Trading Options on Breakouts?

darkcloudcover

Newbie
3 2
Hey traders, wondering if I might get a little "guidance" from someone who "knows the ropes" on how to trade options on breakouts... someone who does it and is good at it.

I'm trying to get my arms around the best kind of option strategy to use (in the money or how far out of the money calls?) or maybe a spread (married put? bullish debit spread, something else?) to initiate for trading breakouts when volatility is high.

Why breakouts?

I'm an experienced futures trader and my specialty is trading breakouts of classical chart patterns (think ascending & descending triangles, cup & handle patterns, flags, pennants, coils, etc). I mostly trade 2:1 risk to reward (3:1 or more when I find good asymetrical opportunities).

Why options?

I'm looking to expand.
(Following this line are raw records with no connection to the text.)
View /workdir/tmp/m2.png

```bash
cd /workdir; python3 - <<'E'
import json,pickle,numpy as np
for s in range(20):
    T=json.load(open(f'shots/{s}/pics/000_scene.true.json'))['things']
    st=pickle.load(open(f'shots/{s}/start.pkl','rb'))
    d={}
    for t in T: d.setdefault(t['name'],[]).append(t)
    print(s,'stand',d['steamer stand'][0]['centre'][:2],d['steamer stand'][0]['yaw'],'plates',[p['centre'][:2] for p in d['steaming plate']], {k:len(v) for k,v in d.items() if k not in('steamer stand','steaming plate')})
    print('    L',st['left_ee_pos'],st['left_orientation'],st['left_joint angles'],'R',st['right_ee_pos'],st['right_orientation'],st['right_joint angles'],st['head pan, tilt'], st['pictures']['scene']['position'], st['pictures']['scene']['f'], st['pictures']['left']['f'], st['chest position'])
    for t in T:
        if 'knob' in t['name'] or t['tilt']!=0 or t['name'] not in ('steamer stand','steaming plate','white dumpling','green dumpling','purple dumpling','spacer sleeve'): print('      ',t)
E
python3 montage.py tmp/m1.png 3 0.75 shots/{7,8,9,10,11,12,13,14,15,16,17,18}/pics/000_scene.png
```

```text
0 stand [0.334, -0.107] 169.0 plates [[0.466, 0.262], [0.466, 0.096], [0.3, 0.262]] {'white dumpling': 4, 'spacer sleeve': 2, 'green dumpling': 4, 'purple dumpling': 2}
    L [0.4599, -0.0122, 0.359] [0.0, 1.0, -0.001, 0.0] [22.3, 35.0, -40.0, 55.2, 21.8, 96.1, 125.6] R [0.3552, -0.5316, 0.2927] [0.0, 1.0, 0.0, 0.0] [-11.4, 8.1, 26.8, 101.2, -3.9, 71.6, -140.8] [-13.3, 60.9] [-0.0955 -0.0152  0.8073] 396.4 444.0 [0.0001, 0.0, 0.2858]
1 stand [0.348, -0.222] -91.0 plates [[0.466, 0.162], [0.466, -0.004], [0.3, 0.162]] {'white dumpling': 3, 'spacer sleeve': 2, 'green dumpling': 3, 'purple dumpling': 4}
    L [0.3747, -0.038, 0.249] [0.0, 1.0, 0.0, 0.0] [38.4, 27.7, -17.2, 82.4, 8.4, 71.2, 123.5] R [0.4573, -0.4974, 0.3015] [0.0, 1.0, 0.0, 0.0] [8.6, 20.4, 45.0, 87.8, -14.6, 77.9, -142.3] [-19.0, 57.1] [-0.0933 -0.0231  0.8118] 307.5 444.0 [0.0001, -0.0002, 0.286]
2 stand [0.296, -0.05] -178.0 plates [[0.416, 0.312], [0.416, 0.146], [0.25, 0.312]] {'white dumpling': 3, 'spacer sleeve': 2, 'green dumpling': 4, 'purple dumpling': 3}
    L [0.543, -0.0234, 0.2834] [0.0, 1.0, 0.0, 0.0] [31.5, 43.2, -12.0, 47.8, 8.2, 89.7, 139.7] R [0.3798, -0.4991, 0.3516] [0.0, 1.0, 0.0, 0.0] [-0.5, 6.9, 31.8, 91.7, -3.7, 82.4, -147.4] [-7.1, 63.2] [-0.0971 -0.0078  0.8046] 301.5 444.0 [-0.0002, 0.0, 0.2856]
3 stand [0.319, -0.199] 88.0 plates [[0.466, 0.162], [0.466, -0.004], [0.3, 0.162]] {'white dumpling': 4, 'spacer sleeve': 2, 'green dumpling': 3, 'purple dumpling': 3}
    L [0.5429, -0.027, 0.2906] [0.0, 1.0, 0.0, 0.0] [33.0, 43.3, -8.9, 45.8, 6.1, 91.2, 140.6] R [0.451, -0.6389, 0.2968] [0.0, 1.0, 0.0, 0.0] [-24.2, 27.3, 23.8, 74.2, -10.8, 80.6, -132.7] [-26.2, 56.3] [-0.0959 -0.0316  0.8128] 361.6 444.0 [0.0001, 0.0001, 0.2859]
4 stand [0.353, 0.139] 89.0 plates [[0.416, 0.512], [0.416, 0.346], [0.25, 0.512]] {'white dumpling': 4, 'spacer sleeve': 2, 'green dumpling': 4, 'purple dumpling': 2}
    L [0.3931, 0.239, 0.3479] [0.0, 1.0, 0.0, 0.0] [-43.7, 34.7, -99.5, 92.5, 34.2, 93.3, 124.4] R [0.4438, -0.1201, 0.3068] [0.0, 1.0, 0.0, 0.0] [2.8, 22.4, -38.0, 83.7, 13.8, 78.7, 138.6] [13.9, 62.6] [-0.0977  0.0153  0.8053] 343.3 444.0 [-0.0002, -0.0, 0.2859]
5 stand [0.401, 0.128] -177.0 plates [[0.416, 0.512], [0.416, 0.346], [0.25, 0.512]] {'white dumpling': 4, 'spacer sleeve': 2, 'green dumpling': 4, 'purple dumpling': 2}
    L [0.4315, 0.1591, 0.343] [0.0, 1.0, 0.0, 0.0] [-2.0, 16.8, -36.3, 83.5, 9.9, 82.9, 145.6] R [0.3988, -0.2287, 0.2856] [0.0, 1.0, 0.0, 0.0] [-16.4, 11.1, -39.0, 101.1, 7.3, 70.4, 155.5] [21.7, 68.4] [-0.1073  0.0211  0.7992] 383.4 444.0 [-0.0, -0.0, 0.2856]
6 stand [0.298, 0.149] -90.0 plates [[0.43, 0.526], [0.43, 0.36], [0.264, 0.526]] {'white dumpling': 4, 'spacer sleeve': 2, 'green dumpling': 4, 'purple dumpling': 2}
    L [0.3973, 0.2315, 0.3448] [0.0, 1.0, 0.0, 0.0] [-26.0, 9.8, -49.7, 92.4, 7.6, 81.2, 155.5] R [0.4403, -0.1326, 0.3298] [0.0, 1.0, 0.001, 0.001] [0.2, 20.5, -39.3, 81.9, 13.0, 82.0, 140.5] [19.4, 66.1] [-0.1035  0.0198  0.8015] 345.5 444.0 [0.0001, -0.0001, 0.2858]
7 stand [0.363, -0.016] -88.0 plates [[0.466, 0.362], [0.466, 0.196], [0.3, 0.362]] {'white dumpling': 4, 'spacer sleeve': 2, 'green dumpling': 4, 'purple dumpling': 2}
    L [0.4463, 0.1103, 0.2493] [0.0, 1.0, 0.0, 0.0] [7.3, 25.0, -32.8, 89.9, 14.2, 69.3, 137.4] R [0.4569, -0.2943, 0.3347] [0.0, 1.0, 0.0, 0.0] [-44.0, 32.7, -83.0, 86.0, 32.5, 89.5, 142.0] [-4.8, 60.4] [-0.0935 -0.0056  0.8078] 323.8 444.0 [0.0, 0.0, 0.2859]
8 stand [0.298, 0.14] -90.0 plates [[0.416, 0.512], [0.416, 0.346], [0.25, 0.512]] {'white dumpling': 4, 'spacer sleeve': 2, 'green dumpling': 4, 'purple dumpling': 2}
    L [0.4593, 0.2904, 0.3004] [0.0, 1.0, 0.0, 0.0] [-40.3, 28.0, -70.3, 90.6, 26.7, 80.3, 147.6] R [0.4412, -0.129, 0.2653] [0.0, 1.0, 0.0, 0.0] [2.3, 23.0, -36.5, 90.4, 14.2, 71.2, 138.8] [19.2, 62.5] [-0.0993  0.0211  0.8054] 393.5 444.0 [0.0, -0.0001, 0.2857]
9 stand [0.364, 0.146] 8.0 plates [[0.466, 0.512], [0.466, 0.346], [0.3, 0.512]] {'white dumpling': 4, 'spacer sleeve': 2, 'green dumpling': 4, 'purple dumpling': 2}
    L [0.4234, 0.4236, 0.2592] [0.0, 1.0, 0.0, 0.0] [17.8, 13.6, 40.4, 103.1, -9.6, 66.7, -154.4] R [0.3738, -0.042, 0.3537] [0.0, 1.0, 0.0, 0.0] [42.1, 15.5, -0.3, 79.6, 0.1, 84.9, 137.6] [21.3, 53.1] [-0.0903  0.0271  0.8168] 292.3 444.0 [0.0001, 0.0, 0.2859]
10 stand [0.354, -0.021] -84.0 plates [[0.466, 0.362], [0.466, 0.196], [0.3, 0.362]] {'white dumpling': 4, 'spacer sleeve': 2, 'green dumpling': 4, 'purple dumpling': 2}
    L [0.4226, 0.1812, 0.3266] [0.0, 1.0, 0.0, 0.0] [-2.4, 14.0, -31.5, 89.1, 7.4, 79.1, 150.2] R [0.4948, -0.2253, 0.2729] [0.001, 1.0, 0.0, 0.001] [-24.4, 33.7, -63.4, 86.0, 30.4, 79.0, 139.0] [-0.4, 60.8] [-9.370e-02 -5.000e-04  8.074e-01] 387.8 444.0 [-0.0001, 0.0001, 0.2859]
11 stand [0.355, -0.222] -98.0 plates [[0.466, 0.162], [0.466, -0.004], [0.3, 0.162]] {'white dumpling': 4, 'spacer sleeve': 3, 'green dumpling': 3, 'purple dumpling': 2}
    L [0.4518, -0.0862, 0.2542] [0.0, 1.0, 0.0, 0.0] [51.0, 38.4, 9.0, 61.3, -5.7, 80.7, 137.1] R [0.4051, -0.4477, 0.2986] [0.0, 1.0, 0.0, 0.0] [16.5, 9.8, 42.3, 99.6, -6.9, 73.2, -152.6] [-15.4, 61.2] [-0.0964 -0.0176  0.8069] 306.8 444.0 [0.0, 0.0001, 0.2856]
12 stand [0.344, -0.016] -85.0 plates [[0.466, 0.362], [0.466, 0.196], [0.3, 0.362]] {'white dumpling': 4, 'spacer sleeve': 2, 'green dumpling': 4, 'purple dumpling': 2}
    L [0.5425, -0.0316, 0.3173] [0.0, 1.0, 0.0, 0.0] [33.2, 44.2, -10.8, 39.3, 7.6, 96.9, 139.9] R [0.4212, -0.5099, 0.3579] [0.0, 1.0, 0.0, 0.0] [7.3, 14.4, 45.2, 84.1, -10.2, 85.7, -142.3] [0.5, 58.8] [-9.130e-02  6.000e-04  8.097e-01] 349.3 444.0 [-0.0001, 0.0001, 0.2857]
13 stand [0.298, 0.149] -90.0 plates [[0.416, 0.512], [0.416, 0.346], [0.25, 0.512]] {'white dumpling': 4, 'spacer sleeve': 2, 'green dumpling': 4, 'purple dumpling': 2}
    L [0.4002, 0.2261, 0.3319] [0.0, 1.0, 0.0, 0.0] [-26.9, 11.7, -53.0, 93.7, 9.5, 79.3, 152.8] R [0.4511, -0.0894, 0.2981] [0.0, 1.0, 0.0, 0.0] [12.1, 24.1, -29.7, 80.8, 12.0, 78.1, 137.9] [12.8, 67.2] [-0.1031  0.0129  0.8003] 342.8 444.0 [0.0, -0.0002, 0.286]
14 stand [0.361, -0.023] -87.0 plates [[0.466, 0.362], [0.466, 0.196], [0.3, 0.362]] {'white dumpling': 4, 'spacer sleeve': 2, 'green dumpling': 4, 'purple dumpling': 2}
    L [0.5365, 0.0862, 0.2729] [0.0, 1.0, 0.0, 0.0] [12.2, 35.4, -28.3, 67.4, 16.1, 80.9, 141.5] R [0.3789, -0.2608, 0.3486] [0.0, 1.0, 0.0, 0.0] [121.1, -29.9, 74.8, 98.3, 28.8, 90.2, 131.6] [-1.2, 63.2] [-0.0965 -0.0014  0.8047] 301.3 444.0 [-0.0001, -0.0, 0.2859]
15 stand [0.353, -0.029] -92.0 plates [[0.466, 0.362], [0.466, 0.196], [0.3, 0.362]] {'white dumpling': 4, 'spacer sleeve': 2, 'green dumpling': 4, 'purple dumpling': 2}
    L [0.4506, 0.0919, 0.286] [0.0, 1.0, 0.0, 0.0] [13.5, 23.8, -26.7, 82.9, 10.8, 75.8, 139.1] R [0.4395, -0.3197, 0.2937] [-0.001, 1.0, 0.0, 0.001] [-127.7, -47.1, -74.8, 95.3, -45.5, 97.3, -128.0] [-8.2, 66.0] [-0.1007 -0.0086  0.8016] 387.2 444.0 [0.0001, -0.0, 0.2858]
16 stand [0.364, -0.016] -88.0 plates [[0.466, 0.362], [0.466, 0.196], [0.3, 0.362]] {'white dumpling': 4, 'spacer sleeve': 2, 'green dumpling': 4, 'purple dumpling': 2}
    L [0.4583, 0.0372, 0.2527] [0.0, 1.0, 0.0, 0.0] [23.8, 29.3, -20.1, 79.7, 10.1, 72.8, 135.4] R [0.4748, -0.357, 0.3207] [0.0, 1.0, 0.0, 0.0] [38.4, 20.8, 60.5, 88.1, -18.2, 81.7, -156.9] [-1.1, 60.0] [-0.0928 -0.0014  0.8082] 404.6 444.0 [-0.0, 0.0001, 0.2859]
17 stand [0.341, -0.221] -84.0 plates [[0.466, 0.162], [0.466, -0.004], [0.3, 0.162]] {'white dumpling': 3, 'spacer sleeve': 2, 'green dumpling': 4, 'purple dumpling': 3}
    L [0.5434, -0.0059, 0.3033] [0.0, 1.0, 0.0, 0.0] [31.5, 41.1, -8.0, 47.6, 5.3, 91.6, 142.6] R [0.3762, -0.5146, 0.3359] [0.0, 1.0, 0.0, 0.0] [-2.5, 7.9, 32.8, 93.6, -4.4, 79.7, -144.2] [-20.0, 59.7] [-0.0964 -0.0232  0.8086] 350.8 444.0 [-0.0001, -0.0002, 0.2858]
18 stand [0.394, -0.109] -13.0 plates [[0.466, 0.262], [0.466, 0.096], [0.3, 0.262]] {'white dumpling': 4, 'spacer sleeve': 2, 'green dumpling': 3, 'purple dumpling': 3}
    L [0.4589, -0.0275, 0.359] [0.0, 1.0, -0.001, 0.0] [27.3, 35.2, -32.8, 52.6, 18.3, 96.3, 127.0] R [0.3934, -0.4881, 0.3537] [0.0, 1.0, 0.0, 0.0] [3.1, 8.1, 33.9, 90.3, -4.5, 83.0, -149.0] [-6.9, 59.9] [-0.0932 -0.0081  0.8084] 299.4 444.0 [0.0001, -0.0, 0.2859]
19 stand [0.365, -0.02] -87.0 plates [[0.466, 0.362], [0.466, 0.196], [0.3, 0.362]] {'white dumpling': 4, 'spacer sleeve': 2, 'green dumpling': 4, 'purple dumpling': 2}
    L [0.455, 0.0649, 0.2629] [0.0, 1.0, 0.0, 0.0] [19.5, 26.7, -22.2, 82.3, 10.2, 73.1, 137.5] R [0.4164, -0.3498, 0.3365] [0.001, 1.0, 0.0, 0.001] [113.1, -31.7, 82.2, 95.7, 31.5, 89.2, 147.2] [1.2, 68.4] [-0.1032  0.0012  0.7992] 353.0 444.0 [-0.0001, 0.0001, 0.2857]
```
Expand into additional futures markets, stocks and sector ETF's, and trade them off daily and weekly charts over a multi-day or multi-week time period rather than limit myself to the intra-day trading I presently do on tick, range and 5 min charts.

I'm a disciplined trader so I know if I try and do this blindly, I'll get hammered into the ground. And (so far at least) the books and videos I've studied haven't been a lot of help on trading options on breakouts. So I thought I'd go out on a limb and see if anyone can point me in the right direction on the best way to structure these kinds of trades, so I can knock this out :)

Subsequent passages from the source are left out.